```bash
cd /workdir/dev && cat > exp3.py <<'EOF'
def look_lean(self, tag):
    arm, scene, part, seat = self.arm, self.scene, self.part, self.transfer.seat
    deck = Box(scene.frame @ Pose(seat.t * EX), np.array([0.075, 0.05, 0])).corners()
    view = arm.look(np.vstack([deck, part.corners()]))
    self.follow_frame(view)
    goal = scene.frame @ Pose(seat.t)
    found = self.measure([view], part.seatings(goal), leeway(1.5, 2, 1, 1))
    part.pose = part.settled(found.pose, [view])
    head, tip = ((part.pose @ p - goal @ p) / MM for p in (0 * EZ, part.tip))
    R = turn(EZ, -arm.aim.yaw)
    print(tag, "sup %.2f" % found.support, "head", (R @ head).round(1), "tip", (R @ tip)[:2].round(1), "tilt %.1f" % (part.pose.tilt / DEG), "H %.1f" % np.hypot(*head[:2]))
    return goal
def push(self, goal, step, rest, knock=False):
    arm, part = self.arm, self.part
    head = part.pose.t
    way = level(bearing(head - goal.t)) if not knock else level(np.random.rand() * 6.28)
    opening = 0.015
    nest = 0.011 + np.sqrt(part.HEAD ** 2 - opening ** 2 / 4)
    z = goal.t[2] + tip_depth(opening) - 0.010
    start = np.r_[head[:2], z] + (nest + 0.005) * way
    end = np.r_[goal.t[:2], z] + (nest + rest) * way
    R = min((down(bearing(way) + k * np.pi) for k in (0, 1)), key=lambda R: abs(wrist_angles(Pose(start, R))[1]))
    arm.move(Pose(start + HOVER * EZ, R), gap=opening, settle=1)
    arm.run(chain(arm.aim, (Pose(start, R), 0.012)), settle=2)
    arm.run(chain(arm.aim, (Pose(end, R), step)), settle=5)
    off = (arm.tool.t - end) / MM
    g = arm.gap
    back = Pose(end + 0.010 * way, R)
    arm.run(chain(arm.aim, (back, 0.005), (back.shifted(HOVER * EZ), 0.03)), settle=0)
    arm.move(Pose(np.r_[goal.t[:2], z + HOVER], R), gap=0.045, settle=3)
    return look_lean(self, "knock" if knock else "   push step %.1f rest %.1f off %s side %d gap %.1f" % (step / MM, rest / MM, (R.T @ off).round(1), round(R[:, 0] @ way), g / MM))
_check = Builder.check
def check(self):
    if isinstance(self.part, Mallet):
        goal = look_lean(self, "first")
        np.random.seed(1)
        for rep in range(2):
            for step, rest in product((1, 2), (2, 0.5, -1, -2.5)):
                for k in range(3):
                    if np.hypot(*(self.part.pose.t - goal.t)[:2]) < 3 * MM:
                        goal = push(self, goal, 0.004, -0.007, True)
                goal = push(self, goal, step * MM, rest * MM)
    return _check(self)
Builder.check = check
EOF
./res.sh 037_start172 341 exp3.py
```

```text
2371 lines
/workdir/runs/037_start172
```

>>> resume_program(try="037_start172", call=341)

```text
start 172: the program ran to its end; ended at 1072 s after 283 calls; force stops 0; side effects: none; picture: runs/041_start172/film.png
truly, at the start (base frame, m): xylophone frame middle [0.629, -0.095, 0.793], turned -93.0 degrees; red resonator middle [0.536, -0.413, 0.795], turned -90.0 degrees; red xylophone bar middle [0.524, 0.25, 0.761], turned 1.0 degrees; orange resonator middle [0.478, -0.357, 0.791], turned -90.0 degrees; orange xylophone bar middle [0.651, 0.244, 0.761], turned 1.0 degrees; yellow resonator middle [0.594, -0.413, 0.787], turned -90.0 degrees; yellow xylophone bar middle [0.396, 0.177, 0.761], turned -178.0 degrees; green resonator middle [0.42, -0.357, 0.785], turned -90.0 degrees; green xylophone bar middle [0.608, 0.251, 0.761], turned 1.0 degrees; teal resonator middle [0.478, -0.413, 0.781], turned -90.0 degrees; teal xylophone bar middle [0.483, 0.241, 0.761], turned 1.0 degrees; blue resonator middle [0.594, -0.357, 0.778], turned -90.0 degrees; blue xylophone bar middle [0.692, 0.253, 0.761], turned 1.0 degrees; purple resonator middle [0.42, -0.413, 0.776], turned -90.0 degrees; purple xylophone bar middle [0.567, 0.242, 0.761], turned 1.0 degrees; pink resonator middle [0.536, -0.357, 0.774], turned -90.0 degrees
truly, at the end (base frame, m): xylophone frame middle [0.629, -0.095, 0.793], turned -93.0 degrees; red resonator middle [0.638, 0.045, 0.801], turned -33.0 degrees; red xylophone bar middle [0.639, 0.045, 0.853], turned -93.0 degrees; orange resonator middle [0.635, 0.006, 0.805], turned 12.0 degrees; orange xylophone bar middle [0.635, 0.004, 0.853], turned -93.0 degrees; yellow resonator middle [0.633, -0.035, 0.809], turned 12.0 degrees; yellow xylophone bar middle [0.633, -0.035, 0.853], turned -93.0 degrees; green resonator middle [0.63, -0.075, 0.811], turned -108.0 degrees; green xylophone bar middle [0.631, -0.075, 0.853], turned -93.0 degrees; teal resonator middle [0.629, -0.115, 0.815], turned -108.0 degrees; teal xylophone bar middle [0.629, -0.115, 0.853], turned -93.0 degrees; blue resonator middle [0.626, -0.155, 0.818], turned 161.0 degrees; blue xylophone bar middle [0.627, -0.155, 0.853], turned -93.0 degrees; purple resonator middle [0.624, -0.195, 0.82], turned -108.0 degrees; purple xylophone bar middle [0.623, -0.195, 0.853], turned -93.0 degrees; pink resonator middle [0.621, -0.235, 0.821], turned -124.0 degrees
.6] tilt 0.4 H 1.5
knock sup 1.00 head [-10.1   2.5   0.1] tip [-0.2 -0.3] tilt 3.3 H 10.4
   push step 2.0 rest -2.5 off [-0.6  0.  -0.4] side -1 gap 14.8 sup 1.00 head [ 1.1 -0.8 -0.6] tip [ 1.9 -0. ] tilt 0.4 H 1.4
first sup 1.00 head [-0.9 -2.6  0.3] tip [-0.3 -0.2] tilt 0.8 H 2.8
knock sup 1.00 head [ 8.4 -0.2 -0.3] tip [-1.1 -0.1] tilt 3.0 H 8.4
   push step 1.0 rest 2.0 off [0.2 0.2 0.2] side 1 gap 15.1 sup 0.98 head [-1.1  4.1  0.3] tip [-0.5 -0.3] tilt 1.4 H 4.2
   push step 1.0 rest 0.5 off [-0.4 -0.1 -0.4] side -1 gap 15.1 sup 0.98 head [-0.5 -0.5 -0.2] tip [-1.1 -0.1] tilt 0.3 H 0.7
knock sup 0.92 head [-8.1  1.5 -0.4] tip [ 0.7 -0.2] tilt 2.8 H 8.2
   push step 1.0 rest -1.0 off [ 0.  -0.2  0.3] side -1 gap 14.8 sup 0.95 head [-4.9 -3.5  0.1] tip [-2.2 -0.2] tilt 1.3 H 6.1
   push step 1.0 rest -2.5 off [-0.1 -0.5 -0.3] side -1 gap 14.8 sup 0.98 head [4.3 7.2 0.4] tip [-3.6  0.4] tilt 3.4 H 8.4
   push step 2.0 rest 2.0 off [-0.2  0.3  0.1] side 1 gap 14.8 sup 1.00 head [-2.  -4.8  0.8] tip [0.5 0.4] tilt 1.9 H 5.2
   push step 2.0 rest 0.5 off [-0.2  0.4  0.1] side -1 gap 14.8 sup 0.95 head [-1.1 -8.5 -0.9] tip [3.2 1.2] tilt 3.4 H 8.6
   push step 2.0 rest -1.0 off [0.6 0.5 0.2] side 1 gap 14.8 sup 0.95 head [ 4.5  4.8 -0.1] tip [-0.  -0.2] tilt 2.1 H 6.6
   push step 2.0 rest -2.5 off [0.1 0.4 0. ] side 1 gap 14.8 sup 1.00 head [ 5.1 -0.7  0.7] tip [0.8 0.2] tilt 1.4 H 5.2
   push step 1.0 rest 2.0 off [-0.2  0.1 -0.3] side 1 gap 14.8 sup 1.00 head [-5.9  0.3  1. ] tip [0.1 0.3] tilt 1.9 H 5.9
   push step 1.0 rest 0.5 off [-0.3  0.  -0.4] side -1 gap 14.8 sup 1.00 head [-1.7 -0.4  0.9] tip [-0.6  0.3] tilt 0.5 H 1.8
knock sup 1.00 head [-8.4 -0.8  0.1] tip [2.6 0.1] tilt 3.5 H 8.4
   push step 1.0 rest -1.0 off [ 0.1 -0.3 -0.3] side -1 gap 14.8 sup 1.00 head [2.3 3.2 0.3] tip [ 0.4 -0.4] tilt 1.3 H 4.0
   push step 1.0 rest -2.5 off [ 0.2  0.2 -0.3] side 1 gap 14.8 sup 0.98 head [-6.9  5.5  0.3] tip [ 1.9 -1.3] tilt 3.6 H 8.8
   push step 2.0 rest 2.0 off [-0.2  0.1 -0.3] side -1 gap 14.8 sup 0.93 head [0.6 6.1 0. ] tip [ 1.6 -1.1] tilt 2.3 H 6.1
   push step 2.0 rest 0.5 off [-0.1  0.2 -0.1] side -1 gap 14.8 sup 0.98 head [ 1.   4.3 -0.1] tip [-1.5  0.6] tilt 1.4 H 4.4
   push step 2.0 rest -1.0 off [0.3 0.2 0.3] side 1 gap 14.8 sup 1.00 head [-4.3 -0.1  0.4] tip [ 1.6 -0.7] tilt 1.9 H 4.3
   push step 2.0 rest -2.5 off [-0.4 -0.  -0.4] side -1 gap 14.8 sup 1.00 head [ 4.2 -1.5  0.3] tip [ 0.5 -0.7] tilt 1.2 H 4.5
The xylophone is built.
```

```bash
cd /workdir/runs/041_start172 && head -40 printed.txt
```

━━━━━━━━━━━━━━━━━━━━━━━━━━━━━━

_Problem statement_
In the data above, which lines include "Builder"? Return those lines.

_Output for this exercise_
_check = Builder.check
Builder.check = check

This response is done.